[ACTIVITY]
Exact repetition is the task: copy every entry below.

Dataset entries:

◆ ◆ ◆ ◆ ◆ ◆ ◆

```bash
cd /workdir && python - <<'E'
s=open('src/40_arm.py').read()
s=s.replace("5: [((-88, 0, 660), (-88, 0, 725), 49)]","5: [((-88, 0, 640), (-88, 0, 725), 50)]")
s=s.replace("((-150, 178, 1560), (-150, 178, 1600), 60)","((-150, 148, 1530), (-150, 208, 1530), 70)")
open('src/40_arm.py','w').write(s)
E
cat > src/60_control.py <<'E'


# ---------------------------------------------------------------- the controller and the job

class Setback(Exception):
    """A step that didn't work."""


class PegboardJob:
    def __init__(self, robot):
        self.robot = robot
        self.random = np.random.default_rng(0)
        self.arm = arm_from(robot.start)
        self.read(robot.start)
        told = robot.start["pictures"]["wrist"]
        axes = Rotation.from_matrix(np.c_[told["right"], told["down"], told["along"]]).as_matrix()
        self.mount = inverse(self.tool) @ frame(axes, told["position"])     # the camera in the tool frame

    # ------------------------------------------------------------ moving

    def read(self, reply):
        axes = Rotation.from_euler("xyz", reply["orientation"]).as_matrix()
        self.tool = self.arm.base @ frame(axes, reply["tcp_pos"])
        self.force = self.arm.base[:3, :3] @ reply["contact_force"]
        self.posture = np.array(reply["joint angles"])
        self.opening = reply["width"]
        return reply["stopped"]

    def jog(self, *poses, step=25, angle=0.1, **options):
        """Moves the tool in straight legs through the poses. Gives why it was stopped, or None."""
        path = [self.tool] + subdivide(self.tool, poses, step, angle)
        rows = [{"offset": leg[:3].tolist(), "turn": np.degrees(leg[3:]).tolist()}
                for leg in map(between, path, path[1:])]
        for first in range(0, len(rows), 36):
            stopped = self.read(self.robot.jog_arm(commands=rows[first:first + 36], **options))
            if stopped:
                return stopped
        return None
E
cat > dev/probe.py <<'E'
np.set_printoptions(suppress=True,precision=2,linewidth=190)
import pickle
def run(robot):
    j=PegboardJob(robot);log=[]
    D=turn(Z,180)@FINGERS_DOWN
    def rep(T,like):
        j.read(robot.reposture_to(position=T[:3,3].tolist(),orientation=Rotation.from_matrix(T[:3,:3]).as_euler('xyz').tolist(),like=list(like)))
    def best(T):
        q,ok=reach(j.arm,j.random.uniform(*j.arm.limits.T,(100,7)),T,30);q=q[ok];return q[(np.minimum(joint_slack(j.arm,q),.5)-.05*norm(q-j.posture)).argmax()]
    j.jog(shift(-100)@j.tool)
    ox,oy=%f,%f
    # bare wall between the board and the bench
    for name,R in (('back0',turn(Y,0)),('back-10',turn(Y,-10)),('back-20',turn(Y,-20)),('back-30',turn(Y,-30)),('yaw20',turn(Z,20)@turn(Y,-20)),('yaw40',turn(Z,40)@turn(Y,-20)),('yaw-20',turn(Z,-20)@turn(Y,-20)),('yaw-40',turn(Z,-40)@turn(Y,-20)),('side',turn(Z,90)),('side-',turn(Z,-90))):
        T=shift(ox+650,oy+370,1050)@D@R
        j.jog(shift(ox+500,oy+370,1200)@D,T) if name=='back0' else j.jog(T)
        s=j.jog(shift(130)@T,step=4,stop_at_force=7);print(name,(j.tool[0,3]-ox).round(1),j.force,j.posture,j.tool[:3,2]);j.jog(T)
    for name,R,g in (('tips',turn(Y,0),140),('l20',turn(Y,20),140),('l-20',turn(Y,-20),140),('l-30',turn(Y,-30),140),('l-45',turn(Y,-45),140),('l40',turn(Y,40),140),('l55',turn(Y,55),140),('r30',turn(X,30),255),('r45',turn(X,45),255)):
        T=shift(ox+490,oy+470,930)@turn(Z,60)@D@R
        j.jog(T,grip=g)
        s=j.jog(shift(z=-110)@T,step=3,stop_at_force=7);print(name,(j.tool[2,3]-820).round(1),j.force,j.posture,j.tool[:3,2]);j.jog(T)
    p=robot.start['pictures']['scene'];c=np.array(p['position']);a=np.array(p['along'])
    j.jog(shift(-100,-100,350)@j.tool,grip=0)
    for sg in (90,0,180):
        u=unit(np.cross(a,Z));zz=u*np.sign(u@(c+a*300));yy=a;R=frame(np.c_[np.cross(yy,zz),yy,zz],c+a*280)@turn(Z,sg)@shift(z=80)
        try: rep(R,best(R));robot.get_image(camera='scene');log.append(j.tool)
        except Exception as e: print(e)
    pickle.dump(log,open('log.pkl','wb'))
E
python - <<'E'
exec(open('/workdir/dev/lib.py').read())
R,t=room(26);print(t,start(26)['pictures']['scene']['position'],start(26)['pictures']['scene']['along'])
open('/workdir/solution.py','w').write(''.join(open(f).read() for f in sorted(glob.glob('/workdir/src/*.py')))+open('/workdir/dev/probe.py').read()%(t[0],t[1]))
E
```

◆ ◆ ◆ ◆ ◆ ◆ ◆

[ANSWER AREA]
```bash
cd /workdir && python - <<'E'
s=open('src/40_arm.py').read()
s=s.replace("5: [((-88, 0, 660), (-88, 0, 725), 49)]","5: [((-88, 0, 640), (-88, 0, 725), 50)]")
s=s.replace("((-150, 178, 1560), (-150, 178, 1600), 60)","((-150, 148, 1530), (-150, 208, 1530), 70)")
open('src/40_arm.py','w').write(s)
E
cat > src/60_control.py <<'E'


# ---------------------------------------------------------------- the controller and the job

class Setback(Exception):
    """A step that didn't work."""


class PegboardJob:
    def __init__(self, robot):
        self.robot = robot
        self.random = np.random.default_rng(0)
        self.arm = arm_from(robot.start)
        self.read(robot.start)
        told = robot.start["pictures"]["wrist"]
        axes = Rotation.from_matrix(np.c_[told["right"], told["down"], told["along"]]).as_matrix()
        self.mount = inverse(self.tool) @ frame(axes, told["position"])     # the camera in the tool frame

    # ------------------------------------------------------------ moving

    def read(self, reply):
        axes = Rotation.from_euler("xyz", reply["orientation"]).as_matrix()
        self.tool = self.arm.base @ frame(axes, reply["tcp_pos"])
        self.force = self.arm.base[:3, :3] @ reply["contact_force"]
        self.posture = np.array(reply["joint angles"])
        self.opening = reply["width"]
        return reply["stopped"]

    def jog(self, *poses, step=25, angle=0.1, **options):
        """Moves the tool in straight legs through the poses. Gives why it was stopped, or None."""
        path = [self.tool] + subdivide(self.tool, poses, step, angle)
        rows = [{"offset": leg[:3].tolist(), "turn": np.degrees(leg[3:]).tolist()}
                for leg in map(between, path, path[1:])]
        for first in range(0, len(rows), 36):
            stopped = self.read(self.robot.jog_arm(commands=rows[first:first + 36], **options))
            if stopped:
                return stopped
        return None
E
cat > dev/probe.py <<'E'
np.set_printoptions(suppress=True,precision=2,linewidth=190)
import pickle
def run(robot):
    j=PegboardJob(robot);log=[]
    D=turn(Z,180)@FINGERS_DOWN
    def rep(T,like):
        j.read(robot.reposture_to(position=T[:3,3].tolist(),orientation=Rotation.from_matrix(T[:3,:3]).as_euler('xyz').tolist(),like=list(like)))
    def best(T):
        q,ok=reach(j.arm,j.random.uniform(*j.arm.limits.T,(100,7)),T,30);q=q[ok];return q[(np.minimum(joint_slack(j.arm,q),.5)-.05*norm(q-j.posture)).argmax()]
    j.jog(shift(-100)@j.tool)
    ox,oy=%f,%f
    # bare wall between the board and the bench
    for name,R in (('back0',turn(Y,0)),('back-10',turn(Y,-10)),('back-20',turn(Y,-20)),('back-30',turn(Y,-30)),('yaw20',turn(Z,20)@turn(Y,-20)),('yaw40',turn(Z,40)@turn(Y,-20)),('yaw-20',turn(Z,-20)@turn(Y,-20)),('yaw-40',turn(Z,-40)@turn(Y,-20)),('side',turn(Z,90)),('side-',turn(Z,-90))):
        T=shift(ox+650,oy+370,1050)@D@R
        j.jog(shift(ox+500,oy+370,1200)@D,T) if name=='back0' else j.jog(T)
        s=j.jog(shift(130)@T,step=4,stop_at_force=7);print(name,(j.tool[0,3]-ox).round(1),j.force,j.posture,j.tool[:3,2]);j.jog(T)
    for name,R,g in (('tips',turn(Y,0),140),('l20',turn(Y,20),140),('l-20',turn(Y,-20),140),('l-30',turn(Y,-30),140),('l-45',turn(Y,-45),140),('l40',turn(Y,40),140),('l55',turn(Y,55),140),('r30',turn(X,30),255),('r45',turn(X,45),255)):
        T=shift(ox+490,oy+470,930)@turn(Z,60)@D@R
        j.jog(T,grip=g)
        s=j.jog(shift(z=-110)@T,step=3,stop_at_force=7);print(name,(j.tool[2,3]-820).round(1),j.force,j.posture,j.tool[:3,2]);j.jog(T)
    p=robot.start['pictures']['scene'];c=np.array(p['position']);a=np.array(p['along'])
    j.jog(shift(-100,-100,350)@j.tool,grip=0)
    for sg in (90,0,180):
        u=unit(np.cross(a,Z));zz=u*np.sign(u@(c+a*300));yy=a;R=frame(np.c_[np.cross(yy,zz),yy,zz],c+a*280)@turn(Z,sg)@shift(z=80)
        try: rep(R,best(R));robot.get_image(camera='scene');log.append(j.tool)
        except Exception as e: print(e)
    pickle.dump(log,open('log.pkl','wb'))
E
python - <<'E'
exec(open('/workdir/dev/lib.py').read())
R,t=room(26);print(t,start(26)['pictures']['scene']['position'],start(26)['pictures']['scene']['along'])
open('/workdir/solution.py','w').write(''.join(open(f).read() for f in sorted(glob.glob('/workdir/src/*.py')))+open('/workdir/dev/probe.py').read()%(t[0],t[1]))
E
```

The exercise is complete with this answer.